米軍、東太平洋で麻薬密輸船を攻撃、2人殺害
この一連の攻撃はトランプ政権が南米地域に対する軍事力を増強し、ベネズエラの独裁者であるマドゥロ大統領に圧力をかける広範なキャンペーンの一部と位置付けられている。
.jpg)
米軍は12月29日、東太平洋の公海上で麻薬密輸船を攻撃し、乗組員2人を殺害したと発表した。これにより、米海軍による麻薬密輸船への攻撃は30回目となり、5か月余りで少なくとも107人が死亡したとされる。トランプ政権はこの一連の作戦を麻薬カルテルとの「武力紛争」と位置付け、正当化してきた。
この攻撃は米南方軍(U.S. Southern Command)がソーシャルメディアで明らかにしたもので、標的となった船舶が木っ端みじんになる動画も公開された。軍当局は同船が「麻薬密輸活動に従事していた」と説明しているものの、具体的な証拠は示していない。

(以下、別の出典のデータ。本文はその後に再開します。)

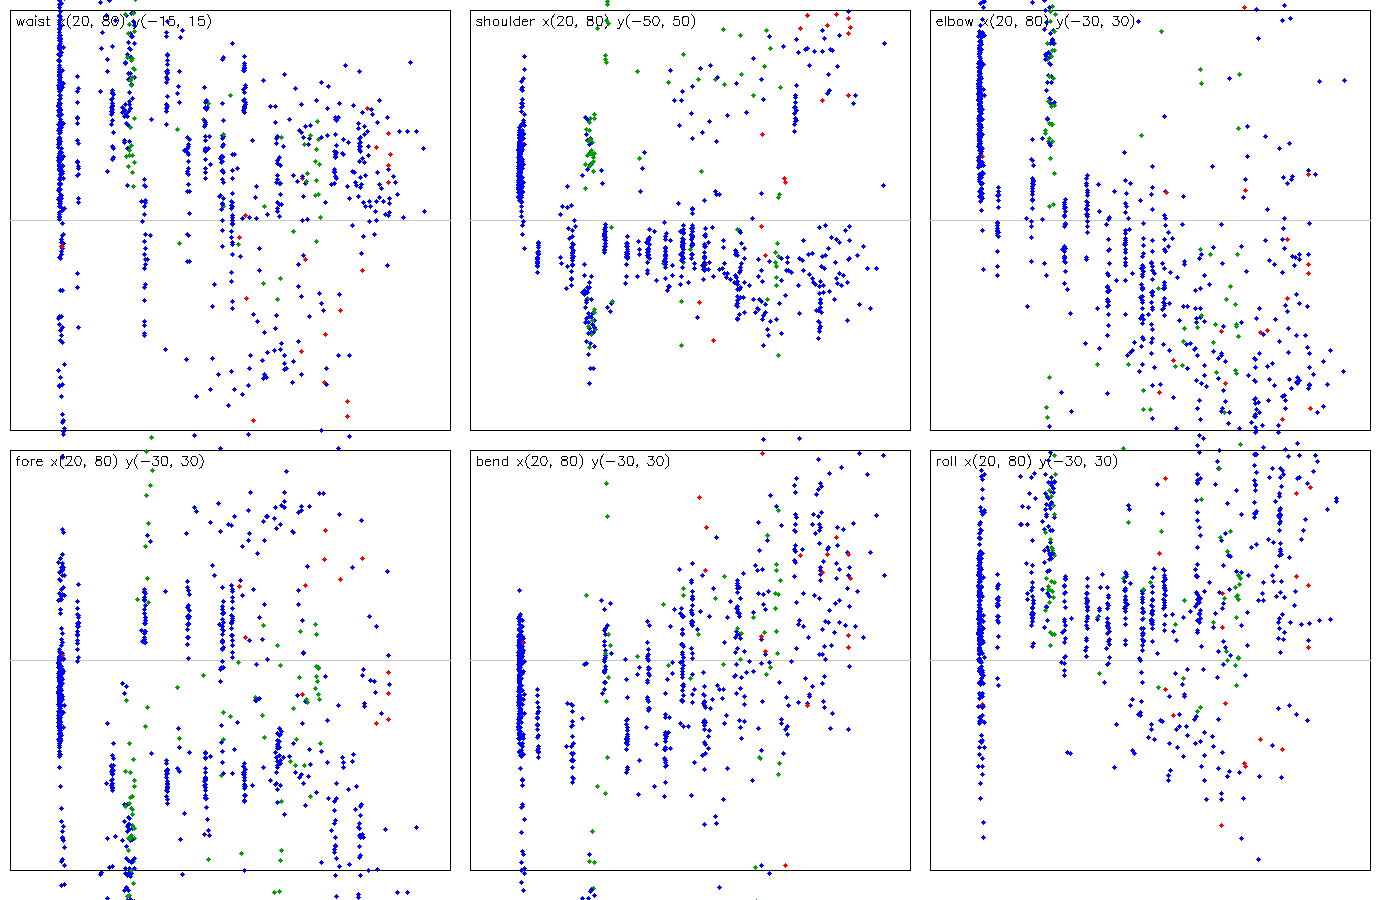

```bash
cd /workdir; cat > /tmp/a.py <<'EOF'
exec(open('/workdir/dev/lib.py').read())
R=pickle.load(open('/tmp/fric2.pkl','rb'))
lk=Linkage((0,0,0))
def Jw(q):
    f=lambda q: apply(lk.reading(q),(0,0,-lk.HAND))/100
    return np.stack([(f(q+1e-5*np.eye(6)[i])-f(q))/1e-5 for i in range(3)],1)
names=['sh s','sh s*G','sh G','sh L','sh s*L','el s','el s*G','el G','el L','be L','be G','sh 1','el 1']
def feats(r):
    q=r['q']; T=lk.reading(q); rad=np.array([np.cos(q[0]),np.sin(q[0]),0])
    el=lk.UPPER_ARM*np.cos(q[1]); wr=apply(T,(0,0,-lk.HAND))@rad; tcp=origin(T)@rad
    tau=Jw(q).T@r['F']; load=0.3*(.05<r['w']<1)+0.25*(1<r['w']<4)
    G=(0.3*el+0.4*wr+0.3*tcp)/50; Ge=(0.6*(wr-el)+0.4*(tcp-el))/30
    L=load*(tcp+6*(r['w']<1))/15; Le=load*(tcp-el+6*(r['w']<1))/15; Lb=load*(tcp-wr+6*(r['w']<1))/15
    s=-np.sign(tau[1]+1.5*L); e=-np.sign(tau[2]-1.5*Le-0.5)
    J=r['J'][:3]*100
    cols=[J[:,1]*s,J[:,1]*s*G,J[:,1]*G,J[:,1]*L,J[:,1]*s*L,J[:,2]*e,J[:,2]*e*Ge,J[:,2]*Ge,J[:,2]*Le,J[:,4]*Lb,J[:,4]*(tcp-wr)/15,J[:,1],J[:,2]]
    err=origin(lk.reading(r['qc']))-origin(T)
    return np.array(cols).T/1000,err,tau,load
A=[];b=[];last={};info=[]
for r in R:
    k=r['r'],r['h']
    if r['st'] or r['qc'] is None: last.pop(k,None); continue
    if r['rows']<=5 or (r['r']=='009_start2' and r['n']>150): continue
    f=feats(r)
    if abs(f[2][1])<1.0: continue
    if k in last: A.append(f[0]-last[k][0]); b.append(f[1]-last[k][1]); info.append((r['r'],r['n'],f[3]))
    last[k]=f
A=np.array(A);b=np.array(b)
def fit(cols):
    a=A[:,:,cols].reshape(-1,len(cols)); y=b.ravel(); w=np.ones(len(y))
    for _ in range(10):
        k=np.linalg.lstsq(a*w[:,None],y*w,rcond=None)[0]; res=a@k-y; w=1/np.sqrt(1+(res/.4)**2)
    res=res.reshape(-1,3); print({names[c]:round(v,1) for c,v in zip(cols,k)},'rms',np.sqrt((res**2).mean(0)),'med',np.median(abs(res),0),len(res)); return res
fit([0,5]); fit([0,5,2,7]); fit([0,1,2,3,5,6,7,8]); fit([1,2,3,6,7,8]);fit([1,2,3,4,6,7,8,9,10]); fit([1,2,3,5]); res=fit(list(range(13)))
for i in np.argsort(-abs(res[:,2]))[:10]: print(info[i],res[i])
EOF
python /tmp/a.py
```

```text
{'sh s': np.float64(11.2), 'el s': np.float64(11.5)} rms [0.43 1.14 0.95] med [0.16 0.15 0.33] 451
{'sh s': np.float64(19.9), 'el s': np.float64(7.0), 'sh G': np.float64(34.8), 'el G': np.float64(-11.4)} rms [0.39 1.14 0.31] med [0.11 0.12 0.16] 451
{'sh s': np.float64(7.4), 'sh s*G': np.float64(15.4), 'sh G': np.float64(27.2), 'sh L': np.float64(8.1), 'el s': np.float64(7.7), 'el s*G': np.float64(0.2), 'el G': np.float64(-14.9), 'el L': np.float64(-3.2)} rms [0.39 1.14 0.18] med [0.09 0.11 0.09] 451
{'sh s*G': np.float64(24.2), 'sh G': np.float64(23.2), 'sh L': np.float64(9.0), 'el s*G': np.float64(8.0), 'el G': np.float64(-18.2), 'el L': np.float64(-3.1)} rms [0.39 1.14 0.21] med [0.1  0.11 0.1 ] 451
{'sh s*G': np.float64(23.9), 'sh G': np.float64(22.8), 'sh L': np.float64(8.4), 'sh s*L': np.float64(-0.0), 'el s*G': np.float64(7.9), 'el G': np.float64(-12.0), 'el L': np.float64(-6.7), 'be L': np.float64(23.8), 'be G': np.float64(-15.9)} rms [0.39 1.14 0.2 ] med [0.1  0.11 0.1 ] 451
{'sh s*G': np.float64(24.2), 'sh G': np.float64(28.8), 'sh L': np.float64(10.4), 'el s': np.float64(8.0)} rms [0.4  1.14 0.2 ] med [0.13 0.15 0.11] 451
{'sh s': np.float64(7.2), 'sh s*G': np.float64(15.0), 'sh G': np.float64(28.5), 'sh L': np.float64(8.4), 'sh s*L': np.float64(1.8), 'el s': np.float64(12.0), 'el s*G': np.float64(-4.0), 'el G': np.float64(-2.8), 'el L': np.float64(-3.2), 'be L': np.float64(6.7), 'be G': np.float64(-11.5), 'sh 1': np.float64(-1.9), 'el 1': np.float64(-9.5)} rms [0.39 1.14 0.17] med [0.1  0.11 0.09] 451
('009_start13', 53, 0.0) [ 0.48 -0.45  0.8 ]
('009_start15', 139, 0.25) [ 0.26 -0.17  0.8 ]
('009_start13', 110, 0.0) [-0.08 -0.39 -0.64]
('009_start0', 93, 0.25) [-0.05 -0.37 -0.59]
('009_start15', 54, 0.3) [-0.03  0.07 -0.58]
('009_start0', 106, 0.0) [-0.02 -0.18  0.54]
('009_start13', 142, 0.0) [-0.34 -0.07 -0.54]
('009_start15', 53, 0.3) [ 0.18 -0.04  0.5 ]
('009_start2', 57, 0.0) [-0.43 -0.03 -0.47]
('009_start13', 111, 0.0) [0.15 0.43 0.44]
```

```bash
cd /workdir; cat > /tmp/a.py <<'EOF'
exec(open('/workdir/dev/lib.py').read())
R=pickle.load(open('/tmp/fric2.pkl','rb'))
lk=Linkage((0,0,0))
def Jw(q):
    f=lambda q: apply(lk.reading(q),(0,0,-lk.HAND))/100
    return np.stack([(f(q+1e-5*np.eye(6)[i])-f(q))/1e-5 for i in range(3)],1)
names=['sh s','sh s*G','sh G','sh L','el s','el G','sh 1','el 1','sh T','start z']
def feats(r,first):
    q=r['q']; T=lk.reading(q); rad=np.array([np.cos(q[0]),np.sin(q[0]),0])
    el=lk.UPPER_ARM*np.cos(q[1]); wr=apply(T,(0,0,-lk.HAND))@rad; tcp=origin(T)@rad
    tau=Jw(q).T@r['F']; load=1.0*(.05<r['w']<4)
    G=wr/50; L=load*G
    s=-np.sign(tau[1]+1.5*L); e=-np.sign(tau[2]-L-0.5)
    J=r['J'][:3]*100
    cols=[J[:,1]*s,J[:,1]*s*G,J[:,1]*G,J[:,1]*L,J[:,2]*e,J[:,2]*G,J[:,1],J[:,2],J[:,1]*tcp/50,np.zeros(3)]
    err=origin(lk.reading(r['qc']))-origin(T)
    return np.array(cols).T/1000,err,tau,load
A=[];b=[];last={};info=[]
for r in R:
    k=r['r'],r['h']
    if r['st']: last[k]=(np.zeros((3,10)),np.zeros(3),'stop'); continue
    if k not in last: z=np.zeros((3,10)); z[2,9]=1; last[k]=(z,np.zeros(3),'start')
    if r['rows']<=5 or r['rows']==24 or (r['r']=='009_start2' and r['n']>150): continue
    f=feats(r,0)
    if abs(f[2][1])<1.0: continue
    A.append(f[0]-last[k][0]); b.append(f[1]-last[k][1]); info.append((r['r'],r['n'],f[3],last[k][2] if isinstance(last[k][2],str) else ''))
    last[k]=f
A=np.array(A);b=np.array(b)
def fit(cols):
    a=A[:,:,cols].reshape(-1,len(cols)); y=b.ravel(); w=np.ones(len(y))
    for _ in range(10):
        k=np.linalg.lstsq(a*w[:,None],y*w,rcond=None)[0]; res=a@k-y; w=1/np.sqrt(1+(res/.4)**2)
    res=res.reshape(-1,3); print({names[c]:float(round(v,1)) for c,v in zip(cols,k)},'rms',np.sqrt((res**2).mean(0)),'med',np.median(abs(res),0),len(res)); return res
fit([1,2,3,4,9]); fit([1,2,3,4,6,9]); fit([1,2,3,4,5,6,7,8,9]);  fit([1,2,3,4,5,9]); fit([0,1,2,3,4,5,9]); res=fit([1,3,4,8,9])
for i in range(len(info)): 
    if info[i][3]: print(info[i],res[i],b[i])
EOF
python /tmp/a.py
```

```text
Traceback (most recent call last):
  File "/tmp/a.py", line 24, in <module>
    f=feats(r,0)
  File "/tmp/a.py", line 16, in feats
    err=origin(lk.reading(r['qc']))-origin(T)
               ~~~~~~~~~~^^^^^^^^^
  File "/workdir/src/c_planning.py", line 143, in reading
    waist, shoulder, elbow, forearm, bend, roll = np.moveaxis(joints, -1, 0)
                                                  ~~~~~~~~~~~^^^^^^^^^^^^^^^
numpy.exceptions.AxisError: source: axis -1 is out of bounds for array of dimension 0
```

トランプ(Donald Trump)大統領はこれらの攻撃について、薬物の流入を抑えるために必要な措置と主張し、麻薬カルテルとの対立を「武力紛争」として扱う姿勢を強調している。またトランプ氏は同日、フロリダ州パームビーチでイスラエル首相と会談した際、麻薬積み込みに使われたとされるベネズエラの港湾施設に対する攻撃についても言及し、「麻薬を積み込む全ての船舶と地域を攻撃した」と述べた。米軍や中央情報局(CIA)が関与した可能性が取り沙汰されているものの、詳細は明らかになっていない。
この一連の攻撃はトランプ政権が南米地域に対する軍事力を増強し、ベネズエラの独裁者であるマドゥロ(Nicolas Maduro)大統領に圧力をかける広範なキャンペーンの一部と位置付けられている。米国はマドゥロ政権が麻薬と関係する組織を支援し、国内外への薬物流出を容認していると非難し、同国に対する国際的な圧力を強めている。マドゥロ氏はこれらの軍事行動を米国による体制転覆の試みと批判している。
この攻撃が始まって以降、米国内では一連の軍事行動に対する議論が強まっている。連邦議会内では、軍の権限や違法性を巡る懸念が表明されており、国際法や米国法に基づく行為の正当性について審議する動きもある。特に、これまでの攻撃の中には、生存者を追撃して死亡させたとされる事例があり、人権団体や一部の議員からは「越権行為」の指摘や「戦争犯罪」と評する声も上がっている。
米軍はこれまでに麻薬密輸に関連するとされる複数の船舶を標的にしており、東太平洋だけでなくカリブ海でも作戦が展開されてきた。トランプ政権はこれらの作戦を「オペレーション・サザン・スピア/南方の槍作戦」と称し、薬物流入の抑止を目的とした海軍・空軍の連携行動として進めている。支持者はこの取り組みが米国の治安維持に寄与すると評価する一方で、反対派は証拠不足や国際法違反の懸念を指摘している。
このように米軍による薬物密輸容疑船への攻撃は激しい是非両論を巻き起こし、国内外で注目を集めている。今後も作戦の継続や国際社会の反応、法的な検証が焦点となる見込みである。